Business

Facebook closes loophole in political ads ahead of US elections

Facebook said this week it will close what critics have called a glaring loophole when it comes to disclosures on political ads.

Moving forward, the social network said it will affix labels to political ads shared by users on their own feeds.

Previously, political ads had a “paid for by” disclaimer attached to them when shared by a politician, but the label disappeared when users shared the ads to their own feeds, which critics said undermined its utility and allowed misinformation to continue spreading unchecked.

Facebook created the label in 2018 after facing backlash for failing to stop Russia from using the social network to influence the 2016 presidential election.

“Previously the thinking here was that these were organic posts, and so these posts did not necessarily need to contain information about ads,” Sara Schiff, a Facebook product manager, told Reuters.

Schiff said that Facebook now considers it important to disclose if a post a user is sharing “was at one point an ad.”

Facebook introduced a similar labeling approach for state news media earlier this month, but that label also sometimes drops off with sharing and does not appear when users post their own links to those outlets.
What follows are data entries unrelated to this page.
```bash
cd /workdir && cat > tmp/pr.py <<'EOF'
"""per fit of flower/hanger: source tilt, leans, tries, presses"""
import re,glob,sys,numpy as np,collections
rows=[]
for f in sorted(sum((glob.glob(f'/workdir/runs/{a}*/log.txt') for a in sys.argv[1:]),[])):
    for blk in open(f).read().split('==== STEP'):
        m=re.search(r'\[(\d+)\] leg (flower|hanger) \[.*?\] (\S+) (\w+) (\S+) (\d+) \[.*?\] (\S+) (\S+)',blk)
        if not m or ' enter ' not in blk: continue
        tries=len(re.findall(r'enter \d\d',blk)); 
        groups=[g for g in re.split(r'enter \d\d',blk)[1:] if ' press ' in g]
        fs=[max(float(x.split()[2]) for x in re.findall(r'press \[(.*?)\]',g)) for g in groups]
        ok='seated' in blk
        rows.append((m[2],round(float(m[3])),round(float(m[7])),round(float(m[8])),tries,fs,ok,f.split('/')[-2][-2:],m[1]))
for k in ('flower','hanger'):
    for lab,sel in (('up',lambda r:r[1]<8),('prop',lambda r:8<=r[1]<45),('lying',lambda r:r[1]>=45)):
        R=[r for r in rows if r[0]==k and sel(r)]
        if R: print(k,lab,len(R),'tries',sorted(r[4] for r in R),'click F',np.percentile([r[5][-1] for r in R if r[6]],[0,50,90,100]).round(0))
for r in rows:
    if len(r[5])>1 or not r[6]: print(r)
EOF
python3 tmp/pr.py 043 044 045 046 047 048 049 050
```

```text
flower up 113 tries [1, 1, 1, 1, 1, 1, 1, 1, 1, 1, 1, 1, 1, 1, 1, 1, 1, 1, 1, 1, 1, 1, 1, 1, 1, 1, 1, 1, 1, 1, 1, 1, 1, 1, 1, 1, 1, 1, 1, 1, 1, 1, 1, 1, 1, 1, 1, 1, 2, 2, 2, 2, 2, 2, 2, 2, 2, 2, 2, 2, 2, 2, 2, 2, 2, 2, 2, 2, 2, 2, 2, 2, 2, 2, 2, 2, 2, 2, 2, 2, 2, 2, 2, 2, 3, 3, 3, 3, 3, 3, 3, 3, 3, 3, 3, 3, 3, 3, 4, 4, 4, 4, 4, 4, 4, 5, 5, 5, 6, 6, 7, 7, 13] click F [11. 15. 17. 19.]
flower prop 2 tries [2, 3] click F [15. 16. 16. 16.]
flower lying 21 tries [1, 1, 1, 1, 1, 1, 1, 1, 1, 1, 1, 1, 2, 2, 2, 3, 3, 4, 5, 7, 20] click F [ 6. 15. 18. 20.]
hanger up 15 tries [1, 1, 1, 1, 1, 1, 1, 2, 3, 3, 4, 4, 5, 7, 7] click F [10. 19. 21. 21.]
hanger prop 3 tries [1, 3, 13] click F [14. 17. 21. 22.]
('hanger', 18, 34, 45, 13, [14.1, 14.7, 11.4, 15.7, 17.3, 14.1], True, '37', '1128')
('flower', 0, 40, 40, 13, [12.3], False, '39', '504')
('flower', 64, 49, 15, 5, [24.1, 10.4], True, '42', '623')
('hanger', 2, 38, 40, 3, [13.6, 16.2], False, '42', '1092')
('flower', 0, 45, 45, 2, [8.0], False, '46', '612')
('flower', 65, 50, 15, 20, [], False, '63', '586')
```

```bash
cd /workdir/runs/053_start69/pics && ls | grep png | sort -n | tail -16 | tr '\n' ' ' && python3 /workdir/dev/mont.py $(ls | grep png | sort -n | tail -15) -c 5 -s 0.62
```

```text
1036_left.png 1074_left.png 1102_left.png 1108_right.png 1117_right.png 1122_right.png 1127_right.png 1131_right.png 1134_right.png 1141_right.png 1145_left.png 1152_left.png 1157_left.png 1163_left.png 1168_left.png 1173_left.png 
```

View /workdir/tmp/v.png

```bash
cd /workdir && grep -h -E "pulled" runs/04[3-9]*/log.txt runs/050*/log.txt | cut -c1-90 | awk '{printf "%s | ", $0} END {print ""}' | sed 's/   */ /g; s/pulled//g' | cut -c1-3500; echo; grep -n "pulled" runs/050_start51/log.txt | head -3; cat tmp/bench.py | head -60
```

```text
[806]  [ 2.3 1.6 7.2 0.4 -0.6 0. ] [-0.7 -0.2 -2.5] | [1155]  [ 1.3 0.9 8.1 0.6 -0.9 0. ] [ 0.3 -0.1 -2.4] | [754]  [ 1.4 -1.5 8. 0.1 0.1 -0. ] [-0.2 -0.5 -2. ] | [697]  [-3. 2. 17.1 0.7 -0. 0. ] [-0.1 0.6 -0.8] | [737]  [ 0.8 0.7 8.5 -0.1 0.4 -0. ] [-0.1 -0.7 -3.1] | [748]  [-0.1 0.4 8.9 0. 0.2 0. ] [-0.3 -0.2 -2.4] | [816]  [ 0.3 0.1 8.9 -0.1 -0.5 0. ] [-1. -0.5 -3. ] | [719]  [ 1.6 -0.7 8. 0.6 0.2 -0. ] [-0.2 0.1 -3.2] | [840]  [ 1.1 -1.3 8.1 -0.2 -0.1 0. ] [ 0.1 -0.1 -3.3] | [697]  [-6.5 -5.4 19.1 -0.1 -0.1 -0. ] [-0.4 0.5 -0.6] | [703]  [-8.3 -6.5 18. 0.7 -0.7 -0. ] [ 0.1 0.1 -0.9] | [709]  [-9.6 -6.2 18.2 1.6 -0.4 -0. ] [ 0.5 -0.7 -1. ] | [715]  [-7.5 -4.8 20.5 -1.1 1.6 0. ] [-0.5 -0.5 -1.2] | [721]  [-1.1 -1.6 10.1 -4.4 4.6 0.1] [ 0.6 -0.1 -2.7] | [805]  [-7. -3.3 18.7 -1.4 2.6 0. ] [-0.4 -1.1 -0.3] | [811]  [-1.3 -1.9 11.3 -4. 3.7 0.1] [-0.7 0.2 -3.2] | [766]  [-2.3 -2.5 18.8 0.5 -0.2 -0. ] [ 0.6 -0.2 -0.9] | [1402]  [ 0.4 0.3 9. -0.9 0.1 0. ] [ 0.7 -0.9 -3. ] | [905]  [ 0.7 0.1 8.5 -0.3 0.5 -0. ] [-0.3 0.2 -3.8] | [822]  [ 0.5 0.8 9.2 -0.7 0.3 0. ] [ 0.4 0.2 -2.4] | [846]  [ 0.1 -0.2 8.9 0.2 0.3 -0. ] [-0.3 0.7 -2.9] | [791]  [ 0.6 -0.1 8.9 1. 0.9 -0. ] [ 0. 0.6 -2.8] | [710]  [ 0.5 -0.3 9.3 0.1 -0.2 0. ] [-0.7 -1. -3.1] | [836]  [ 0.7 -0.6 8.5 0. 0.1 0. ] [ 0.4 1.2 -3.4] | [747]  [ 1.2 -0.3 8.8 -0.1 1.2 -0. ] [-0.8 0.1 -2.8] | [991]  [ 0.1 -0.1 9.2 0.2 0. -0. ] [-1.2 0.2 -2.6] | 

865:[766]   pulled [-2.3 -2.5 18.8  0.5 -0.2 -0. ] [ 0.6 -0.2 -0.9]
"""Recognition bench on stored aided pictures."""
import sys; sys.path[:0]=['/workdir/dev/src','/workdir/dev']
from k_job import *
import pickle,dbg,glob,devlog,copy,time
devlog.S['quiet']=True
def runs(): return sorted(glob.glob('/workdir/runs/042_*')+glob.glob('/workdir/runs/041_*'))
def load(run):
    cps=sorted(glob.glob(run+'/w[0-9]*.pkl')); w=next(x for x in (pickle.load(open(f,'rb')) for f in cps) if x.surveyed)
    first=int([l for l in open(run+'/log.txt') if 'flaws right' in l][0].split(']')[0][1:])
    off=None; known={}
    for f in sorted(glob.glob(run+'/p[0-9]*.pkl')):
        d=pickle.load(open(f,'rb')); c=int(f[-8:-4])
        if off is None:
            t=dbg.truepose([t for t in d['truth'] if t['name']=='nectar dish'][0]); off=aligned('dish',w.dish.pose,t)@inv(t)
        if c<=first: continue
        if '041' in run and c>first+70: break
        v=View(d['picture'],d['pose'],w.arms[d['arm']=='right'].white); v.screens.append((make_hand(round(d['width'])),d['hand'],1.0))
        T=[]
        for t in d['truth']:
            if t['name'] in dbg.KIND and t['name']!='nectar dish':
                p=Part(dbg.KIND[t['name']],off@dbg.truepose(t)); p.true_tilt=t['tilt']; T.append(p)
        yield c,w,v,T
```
The company is facing demands to do more to combat false viral information before the Nov. 3 presidential election, including by presumptive Democratic nominee Joe Biden, who last week called on Facebook CEO Mark Zuckerberg to reverse his decision to exempt political ads from fact-checking.

Zuckerberg has touted transparency tools in response, arguing that voters should be able to examine statements from would-be political leaders unimpeded.